Каноник Фортунат развернул пакет, и чистейший холст лег на стол, осветляя потолок кельи.
— Вот, сын мой Озрик, из этой ткани мы выкроим пеплум, в который у нас оденется Мудрость, хламиду, которую будет носить Риторика, плащ в форме призмы, который мы сошьем для Арифметики.
И он пропел, покачивая бородкой, стих, с которым выйдет на подмостки Арифметика:
С моею помощью ты тайны числ откроешь,
Воздвигнешь стены и корабль построишь.
Тебя не устрашит и путь морской, опасный,
Коль дружишь с Арифметикой прекрасной.
И пусть приор Балдуин сердится и запрещает, — продолжал каноник, — а мы его победим кротостью и терпением. Когда был я отроком вроде тебя, старый Рабан Мавр рассказывал нам об академии при дворе Карла Великого. Мудрейший Алкуин сам сочинял пьесы, ученики разыгрывали их, и император не только не гнушался их посещать, но, напротив, сердился, если выходила задержка.
Келья Фортуната таилась в лесу под сенью ясеней и кленов. Другие отшельники, боясь норманнов и бретонцев, давно покинули лесные убежища, перебрались под защиту монастырских твердынь. Фортунат же никак не мог расстаться с уединенным приютом, где клен резными лапами лезет в окно, где можно увидеть синицу, гуляющую по столу. Как променять это на душные дормитории, где всюду недремлющее око приора Балдуина?
Хорошо здесь и Озрику среди тишины. Пришла весна, солнце растопило снег, сок побежал под корой деревьев. Оттаяло слабое сердечко, сбросило оковы страшной зимы. Былое ушло в невероятную глубину, как будто рассказано кем-то в мимолетной сказке. И мнится ей, что не каноник Фортунат, а старый мельник Одвин на кожаной табуретке рассказывает быль и небыль баснословных времен. И дочь его не костюмы шьет для школьного лицедейства, а штопает ему тунику или старый плащ.
— Клянусь святым Эрибертом! — восклицает добрейший Фортунат. — Ты, Озрик, владеешь иглой совсем как девочка. Правда, монах, подобно воину, иглою должен орудовать не хуже, чем мечом…
А в ту проклятую осень, когда ее привели в дормитории, где ученики спали вповалку, натянув на себя тряпье! Сопящие, храпящие, кажущиеся зверообразными тела юношей, между которыми она должна отыскать себе место!
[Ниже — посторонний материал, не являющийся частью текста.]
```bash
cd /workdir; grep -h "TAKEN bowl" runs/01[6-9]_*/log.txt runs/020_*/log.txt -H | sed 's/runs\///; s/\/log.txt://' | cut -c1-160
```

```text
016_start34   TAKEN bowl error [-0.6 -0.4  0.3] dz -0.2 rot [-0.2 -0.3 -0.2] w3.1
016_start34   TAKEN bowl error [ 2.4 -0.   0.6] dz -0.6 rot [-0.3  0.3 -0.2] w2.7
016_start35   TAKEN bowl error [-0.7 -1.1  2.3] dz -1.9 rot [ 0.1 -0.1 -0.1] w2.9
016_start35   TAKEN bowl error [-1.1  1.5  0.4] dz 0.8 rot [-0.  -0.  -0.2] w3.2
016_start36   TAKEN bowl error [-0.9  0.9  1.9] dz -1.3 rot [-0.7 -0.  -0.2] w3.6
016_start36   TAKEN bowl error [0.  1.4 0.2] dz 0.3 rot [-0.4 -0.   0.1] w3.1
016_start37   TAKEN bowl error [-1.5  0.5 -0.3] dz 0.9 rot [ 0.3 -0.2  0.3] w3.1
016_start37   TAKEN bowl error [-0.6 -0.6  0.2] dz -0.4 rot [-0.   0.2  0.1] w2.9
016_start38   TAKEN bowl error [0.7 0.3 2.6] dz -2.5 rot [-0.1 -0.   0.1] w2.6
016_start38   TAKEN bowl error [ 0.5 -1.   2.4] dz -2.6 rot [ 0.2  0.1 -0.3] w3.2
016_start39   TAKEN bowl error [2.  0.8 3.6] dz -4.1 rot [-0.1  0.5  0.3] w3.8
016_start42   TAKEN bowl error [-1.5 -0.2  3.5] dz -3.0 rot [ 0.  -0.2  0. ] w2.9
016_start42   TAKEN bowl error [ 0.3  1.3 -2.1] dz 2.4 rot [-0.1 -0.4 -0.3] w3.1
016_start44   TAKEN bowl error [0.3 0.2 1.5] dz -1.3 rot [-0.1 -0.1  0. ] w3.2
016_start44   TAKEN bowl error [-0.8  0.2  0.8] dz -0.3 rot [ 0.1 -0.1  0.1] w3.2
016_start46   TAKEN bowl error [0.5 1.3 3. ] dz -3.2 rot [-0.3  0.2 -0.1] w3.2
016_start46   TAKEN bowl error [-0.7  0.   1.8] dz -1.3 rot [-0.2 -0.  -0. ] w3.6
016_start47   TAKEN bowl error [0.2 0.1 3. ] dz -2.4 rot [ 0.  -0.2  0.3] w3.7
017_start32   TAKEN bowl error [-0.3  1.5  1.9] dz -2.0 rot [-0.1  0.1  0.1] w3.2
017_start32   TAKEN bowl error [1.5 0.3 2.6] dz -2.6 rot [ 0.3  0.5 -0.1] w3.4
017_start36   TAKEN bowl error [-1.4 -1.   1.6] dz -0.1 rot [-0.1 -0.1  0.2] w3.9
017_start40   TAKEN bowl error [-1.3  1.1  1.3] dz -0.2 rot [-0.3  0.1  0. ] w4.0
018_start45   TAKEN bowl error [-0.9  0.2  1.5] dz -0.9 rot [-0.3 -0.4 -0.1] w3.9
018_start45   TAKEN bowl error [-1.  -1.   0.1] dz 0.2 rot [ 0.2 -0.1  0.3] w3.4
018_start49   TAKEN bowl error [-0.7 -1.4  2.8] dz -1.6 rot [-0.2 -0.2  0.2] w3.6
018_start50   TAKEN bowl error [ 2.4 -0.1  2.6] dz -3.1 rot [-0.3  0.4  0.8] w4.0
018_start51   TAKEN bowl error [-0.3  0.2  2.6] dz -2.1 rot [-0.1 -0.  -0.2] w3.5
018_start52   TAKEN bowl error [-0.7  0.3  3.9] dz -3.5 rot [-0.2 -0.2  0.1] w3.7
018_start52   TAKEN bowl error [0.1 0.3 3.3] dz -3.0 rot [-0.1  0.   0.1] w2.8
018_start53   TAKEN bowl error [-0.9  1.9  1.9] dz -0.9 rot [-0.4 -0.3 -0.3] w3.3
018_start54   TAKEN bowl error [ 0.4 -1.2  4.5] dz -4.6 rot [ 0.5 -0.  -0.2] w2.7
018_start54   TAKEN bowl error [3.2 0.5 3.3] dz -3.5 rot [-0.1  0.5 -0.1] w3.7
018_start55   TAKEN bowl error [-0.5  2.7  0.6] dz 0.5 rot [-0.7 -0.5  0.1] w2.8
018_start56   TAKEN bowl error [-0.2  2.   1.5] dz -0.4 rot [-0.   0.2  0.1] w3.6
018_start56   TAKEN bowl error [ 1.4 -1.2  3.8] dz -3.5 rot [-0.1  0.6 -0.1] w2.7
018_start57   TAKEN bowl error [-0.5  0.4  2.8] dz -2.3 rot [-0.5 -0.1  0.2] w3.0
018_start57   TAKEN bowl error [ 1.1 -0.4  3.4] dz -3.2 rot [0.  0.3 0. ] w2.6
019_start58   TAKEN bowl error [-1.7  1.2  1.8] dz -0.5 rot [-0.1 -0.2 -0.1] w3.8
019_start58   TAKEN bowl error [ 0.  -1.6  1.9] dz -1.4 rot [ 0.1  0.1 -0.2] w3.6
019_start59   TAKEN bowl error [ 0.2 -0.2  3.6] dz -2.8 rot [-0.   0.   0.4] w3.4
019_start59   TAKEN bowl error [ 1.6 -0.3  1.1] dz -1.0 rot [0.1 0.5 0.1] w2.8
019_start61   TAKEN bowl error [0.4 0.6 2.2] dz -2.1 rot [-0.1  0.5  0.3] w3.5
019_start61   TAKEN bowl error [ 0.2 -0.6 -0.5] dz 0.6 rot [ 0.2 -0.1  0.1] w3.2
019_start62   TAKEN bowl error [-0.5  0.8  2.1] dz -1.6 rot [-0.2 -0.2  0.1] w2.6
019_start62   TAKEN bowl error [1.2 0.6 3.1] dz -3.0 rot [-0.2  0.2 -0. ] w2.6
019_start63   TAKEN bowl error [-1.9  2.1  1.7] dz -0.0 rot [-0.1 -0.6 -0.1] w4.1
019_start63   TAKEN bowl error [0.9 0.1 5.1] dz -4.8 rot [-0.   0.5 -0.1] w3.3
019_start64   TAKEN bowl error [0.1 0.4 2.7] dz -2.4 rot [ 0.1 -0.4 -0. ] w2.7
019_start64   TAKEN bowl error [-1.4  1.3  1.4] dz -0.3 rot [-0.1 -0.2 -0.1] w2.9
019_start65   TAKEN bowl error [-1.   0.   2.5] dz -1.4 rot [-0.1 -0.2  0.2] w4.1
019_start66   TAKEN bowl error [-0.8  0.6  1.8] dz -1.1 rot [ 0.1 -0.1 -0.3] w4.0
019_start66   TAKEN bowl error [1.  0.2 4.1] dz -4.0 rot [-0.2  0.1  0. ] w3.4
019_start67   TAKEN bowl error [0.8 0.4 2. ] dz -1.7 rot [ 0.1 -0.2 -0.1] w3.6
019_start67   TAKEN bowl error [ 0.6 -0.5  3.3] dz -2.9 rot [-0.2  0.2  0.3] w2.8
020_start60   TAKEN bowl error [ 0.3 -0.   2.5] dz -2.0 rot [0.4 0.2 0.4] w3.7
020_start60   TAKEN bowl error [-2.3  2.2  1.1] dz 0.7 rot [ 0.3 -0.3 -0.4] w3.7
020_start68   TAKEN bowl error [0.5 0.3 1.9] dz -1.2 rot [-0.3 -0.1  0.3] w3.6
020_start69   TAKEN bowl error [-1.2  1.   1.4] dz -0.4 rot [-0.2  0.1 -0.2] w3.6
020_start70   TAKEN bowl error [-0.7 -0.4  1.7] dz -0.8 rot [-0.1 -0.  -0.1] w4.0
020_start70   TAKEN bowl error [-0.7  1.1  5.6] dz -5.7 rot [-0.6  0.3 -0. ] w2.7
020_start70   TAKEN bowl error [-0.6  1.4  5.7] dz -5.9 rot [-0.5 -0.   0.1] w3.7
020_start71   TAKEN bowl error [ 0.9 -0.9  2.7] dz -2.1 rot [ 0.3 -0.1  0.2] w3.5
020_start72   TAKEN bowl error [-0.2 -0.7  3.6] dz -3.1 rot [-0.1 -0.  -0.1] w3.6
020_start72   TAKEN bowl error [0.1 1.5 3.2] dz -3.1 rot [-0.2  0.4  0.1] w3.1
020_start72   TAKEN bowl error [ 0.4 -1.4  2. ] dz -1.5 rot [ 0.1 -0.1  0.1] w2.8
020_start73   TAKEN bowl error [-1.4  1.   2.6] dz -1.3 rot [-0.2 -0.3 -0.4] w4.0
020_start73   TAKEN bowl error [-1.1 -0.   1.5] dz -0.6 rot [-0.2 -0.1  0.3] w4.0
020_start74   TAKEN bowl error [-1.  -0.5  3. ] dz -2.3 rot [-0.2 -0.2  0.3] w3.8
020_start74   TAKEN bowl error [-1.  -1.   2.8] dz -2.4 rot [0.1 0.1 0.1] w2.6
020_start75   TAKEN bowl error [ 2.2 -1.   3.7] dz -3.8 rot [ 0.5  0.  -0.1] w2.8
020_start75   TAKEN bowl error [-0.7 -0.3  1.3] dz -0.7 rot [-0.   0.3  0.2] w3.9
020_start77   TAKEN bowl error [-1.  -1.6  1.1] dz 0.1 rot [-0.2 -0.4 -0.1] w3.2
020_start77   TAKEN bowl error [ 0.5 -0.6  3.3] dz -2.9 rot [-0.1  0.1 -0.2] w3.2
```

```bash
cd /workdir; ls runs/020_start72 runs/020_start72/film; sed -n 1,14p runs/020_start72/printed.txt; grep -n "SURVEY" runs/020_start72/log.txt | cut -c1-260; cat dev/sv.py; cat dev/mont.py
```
Всплывают дни, как кошмары. Вот подобный горе мяса Авель — самый нищий и самый бесправный из школяров. Он нашел наконец существо униженней себя и, схватив Азарику клешнеподобными ручищами, принялся тереть ей кожу от затылка против волос. Она извивалась и стонала, криком же боялась выдать себя. Под всеобщий смех Авель приказал новичку жить под нарами и счищать глину с его огромнейших сандалий. Он съедал ее порцию, оставляя лишь хрящи да огрызки. Словом, проделывал с ней все то, что раньше проделывали с ним самим. Притворщик Протей, хвастун перед товарищами и нытик перед учителями, всякий раз, будучи уличен в неблаговидном поступке, делал невинные глаза и сообщал: «А это не я, это новичок!» И неизвестно, как бы ей удалось дожить до весны, если бы не Роберт. Это был молчаливый юноша со светлыми волосами до плеч, нежный, как девушка, и сильный, словно молотобоец. Он долго гостил в Париже у матери, а вернувшись, сначала безразлично наблюдал, как издевались над новичком.